The cops are driving a black maria through the Contempt of Court Act

By Press Gazette

AS IF the Attorney General didn't have enough to worry about, what with fire-fighting Twitter trolls who overhear something interesting from A Bloke in the Pub and then recycle it as fact, even the cops are now causing him grief by driving a black maria through the Contempt of Court Act.

Some of the recently information included in official police statements and media interviews by senior officers – reported, I assume, with some element of privilege – would have given any newspaper lawyer of my acquaintance the hebee-gebees had they turned up in a reporter's copy. Principal offenders are Greater Manchester Police, who seem to have decided that the alleged crimes of Dale Cregan are so heinous that the substantial risk of serious prejudice simply doesn't apply to him.

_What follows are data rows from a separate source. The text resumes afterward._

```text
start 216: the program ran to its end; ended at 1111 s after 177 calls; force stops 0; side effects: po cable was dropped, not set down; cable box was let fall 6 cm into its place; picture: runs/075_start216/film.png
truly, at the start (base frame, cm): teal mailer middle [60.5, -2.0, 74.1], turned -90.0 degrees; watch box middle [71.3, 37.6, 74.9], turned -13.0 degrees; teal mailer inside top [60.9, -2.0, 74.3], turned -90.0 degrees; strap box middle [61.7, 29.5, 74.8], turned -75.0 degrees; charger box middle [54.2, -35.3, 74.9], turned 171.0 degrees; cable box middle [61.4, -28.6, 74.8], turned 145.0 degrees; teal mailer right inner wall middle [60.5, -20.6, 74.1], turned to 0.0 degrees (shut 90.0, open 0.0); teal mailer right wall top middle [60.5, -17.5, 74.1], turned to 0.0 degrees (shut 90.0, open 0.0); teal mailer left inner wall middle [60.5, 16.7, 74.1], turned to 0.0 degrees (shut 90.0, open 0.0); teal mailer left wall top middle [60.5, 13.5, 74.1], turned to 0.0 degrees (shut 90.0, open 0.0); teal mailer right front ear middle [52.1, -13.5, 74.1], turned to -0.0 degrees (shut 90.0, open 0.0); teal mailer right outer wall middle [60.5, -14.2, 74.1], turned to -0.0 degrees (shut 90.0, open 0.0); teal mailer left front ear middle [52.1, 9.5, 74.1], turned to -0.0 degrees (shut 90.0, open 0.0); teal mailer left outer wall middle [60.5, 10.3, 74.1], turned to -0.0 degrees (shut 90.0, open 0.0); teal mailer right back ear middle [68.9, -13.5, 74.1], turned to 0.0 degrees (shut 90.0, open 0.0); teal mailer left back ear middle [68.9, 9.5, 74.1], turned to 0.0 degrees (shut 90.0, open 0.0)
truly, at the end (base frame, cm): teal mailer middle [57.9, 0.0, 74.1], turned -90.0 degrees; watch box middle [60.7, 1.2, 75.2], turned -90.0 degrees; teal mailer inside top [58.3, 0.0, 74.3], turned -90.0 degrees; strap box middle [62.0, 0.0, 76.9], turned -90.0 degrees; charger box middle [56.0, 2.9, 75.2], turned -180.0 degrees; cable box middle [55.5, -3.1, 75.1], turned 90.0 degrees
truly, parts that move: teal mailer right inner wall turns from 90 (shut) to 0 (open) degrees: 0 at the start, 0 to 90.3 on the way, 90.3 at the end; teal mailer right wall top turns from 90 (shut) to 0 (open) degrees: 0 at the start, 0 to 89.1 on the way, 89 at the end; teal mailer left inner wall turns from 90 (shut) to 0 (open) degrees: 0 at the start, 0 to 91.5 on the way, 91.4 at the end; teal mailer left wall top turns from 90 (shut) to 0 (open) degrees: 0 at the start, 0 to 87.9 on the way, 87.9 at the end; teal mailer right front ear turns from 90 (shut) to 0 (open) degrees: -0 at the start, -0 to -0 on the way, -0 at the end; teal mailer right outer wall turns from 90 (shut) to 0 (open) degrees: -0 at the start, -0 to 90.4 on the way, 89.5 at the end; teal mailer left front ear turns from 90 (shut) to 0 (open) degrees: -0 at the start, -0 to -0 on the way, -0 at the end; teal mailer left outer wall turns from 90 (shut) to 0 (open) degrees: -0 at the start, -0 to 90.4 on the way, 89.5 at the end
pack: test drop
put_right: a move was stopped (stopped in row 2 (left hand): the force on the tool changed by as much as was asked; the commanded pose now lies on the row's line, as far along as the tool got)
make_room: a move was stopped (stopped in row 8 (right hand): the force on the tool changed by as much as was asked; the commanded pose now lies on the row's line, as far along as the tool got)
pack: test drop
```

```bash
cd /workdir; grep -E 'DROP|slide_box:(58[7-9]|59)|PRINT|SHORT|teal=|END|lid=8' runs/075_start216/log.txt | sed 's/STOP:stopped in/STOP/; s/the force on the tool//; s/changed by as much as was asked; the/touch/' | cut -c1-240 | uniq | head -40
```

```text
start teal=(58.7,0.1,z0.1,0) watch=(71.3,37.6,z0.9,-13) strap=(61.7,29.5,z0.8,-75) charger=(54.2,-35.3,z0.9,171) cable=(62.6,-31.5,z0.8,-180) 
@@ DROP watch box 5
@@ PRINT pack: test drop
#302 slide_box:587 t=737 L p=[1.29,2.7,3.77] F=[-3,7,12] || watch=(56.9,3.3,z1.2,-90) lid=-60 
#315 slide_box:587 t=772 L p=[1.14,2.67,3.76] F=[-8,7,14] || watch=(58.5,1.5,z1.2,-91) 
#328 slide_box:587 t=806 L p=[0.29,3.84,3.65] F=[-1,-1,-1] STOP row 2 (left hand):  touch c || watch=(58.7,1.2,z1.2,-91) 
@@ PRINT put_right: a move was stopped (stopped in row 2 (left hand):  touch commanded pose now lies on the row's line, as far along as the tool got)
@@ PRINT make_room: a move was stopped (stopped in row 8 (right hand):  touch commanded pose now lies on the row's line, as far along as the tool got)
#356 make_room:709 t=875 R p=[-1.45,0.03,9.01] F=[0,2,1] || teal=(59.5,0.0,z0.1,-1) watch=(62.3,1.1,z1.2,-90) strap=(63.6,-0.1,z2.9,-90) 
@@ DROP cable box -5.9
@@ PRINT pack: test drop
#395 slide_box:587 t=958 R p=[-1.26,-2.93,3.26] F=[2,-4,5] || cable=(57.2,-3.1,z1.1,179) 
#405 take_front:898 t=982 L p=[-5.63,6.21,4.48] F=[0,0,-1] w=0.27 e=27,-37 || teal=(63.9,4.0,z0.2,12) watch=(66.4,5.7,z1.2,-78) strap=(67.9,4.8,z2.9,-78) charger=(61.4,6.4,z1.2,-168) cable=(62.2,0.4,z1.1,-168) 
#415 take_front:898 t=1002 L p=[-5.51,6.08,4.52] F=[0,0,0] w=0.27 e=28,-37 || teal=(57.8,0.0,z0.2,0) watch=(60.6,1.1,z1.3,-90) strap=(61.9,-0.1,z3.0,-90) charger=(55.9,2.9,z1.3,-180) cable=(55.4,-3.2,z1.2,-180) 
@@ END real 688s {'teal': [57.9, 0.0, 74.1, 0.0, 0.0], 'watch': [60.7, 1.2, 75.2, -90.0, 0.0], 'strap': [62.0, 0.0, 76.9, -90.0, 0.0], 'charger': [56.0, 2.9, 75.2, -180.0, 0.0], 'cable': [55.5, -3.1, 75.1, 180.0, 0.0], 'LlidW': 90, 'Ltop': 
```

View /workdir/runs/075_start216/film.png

And if you're finding this as bewildering as I am, stand by for another confused law introduced this week which now grants teachers such as Jeremy Forrest – finally found, we are told, as a result of media coverage – automatic anonymity unless that has been overturned by a magistrate. There are a number of reasons why this is a bad law, and one vigorously opposed by the Society of Editors. The Department of Education blithely insists that media organisations would be able to go to court and apply for an order lifting teacher anonymity: “This will not affect cases like the one currently getting national attention.”

Bollocks. We all know what happens once the expensive and time-consuming option of going to law involves. Any application would be bound to be opposed, and once the social workers, the probation officers, the psychiatrists, the unions, the Leveson-lovers and any other assorted do-gooders got involved, any sense of urgency would have been long lost and pursuing the application would have become as pointless as playing Scissors-Paper-Brick with Abu Hamza.

There is also, on the more pragmatic level that never occurs to law-makers, the playground dilemma. If a child claims to have been assaulted, his or her parents would be forbidden from discussing it with other parents or even with teachers. It's a legalised conspiracy of silence, which does nothing for child safety and everything to protect the accused and we already have laws for that. If only someone would remind the police…

A COUPLE of weeks ago I wrote about the human toll of the relentless 'reorganisation' of our industry; of those hard-working professionals who now faced the mortgage, marriage and even health-related impact of what might, in some cases, turn out to be an ill-fated flight of fancy on the part of a greedy and misguided management. For that I was branded a 'Luddite' on the Press Gazette website.

Well if caring about fellow journalists who now face vastly changed lives because of the ineptitude and intransigence of others further up the food chain, then I plead guilty. And that was before it was triumphantly announced that Northcliffe had managed to shed another 298 jobs in the last year alone. Doubles and dole queues all round!